Strantz was a far superior architect to Clark, and it is difficult to imagine something as iconic as Tobacco Road shutting down. But Strantz’s small lithography is his legacy’s vulnerability. That vulnerability became obvious when two of his Virginia layouts, Stonehouse and Royal New Kent, were both closed during 2017. Thankfully new ownership made enormous efforts to save the courses, which represented more than 20% of his legacy, and thankfully they moved quickly—the dark subtext of their closure created a cloud of nihilism over at least one golf writer.
Strantz is a cult hero among golf architecture hobbyists, hence the tragic sensation that came with news that two of his courses would soon disappear. Let us afford the same dignity to lesser architects, especially while their courses remain open for play.
If the name on the front of Palatka’s clubhouse changed from “Donald Ross” to “W.D. Clark,” it would realistically change nothing for golfers themselves. The course is in about as great of shape as it has ever been, and the passing commuter rail lends at least a subtle air of Winter Park—everyone from Revell to Geoff Shackleford will attest to it. And, to be fair to Fay and others, this course probably now plays more like a Ross than a Clark. Weed renovated to fit a Rossian vision, after all (to no fault of his own). But that doesn’t mean Clark’s name shouldn’t appear in the credits. William Flynn may be the foremost architect at the current iteration of Shinnecock, but it would be sinful to suggest he was the sole designer. Thanks to Shechik and the folks at the Minnesota Golf Hall of Fame, Clark will at least be remembered for his 2016 enshrinement within that establishment. But I’m sure even they would agree that an architect is better remembered on turf than on paper.

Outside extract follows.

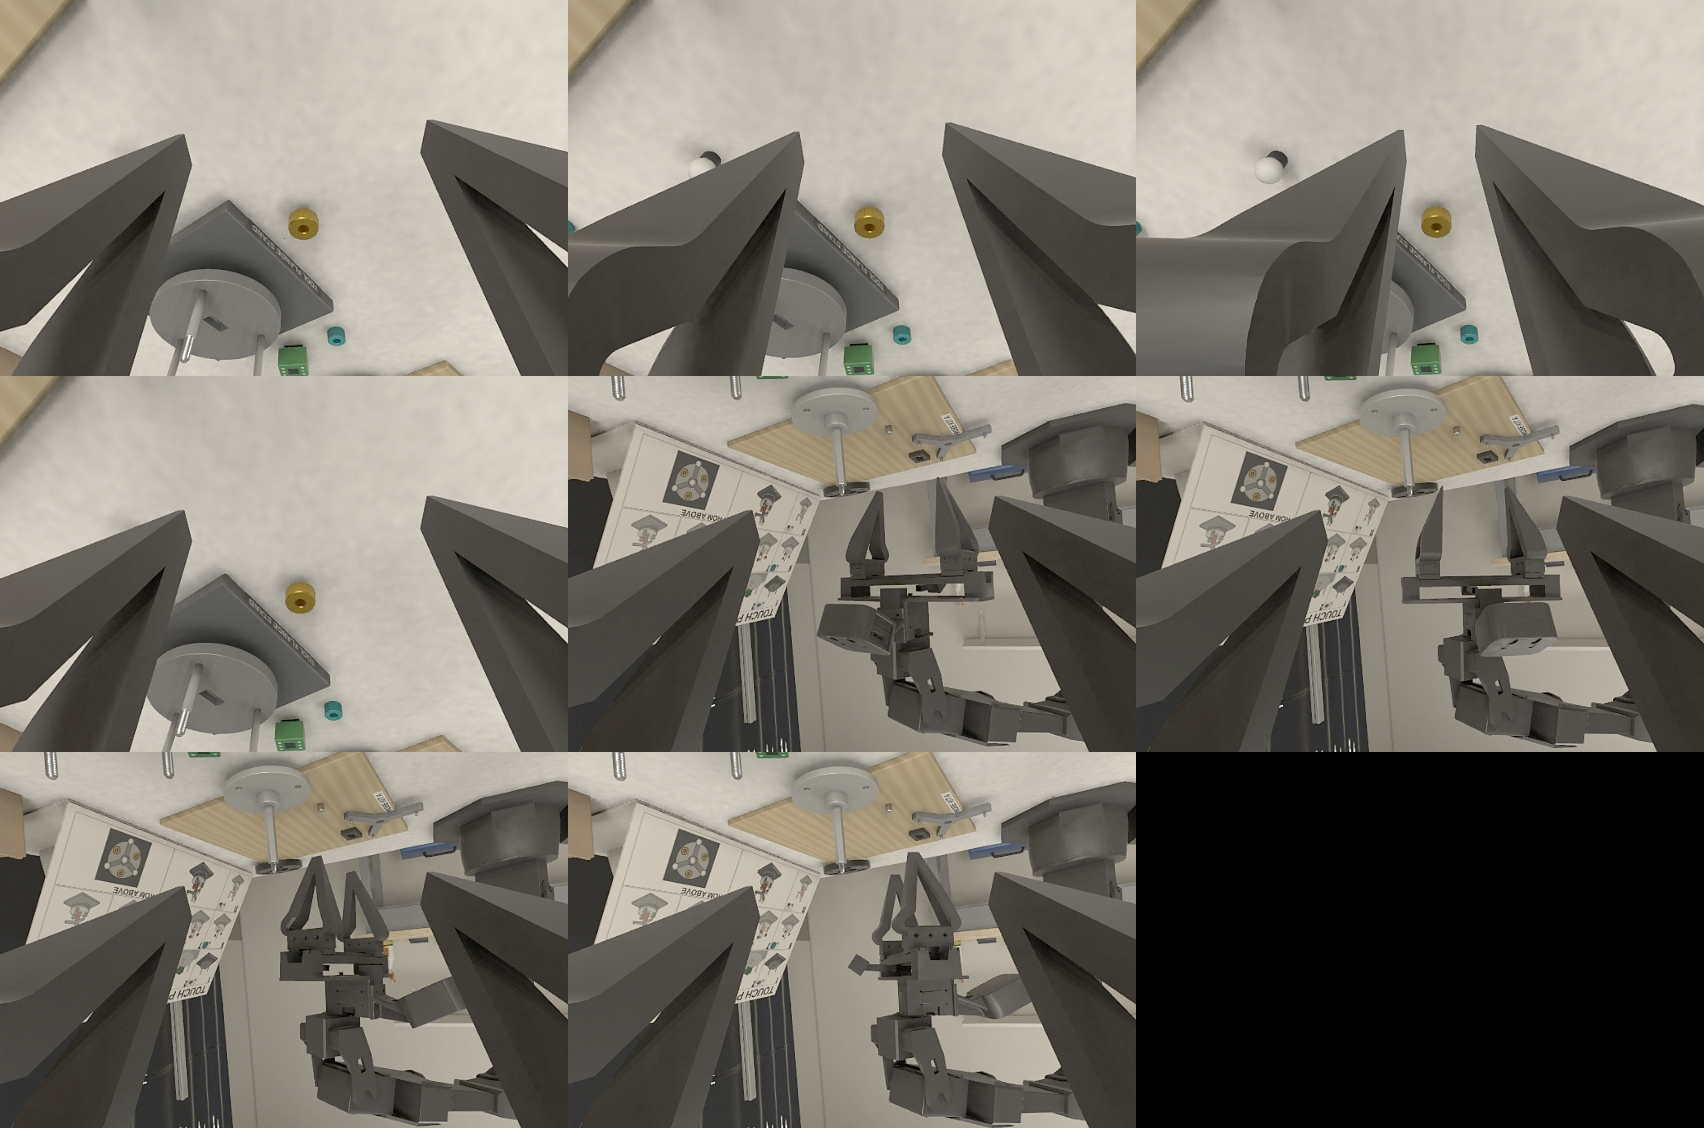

The story of Palatka, and similarly controversial courses, will always tie to Ross’s story. Ross has very little to lose, especially as we enter a decade where individuals like Hanse and Andrew Green look primed to restore many of his Golden Age classics to peak condition. Most architects have something more significant to lose, however.
Let’s continue to point out who a course isn’t. But let’s try harder to remember who a course is.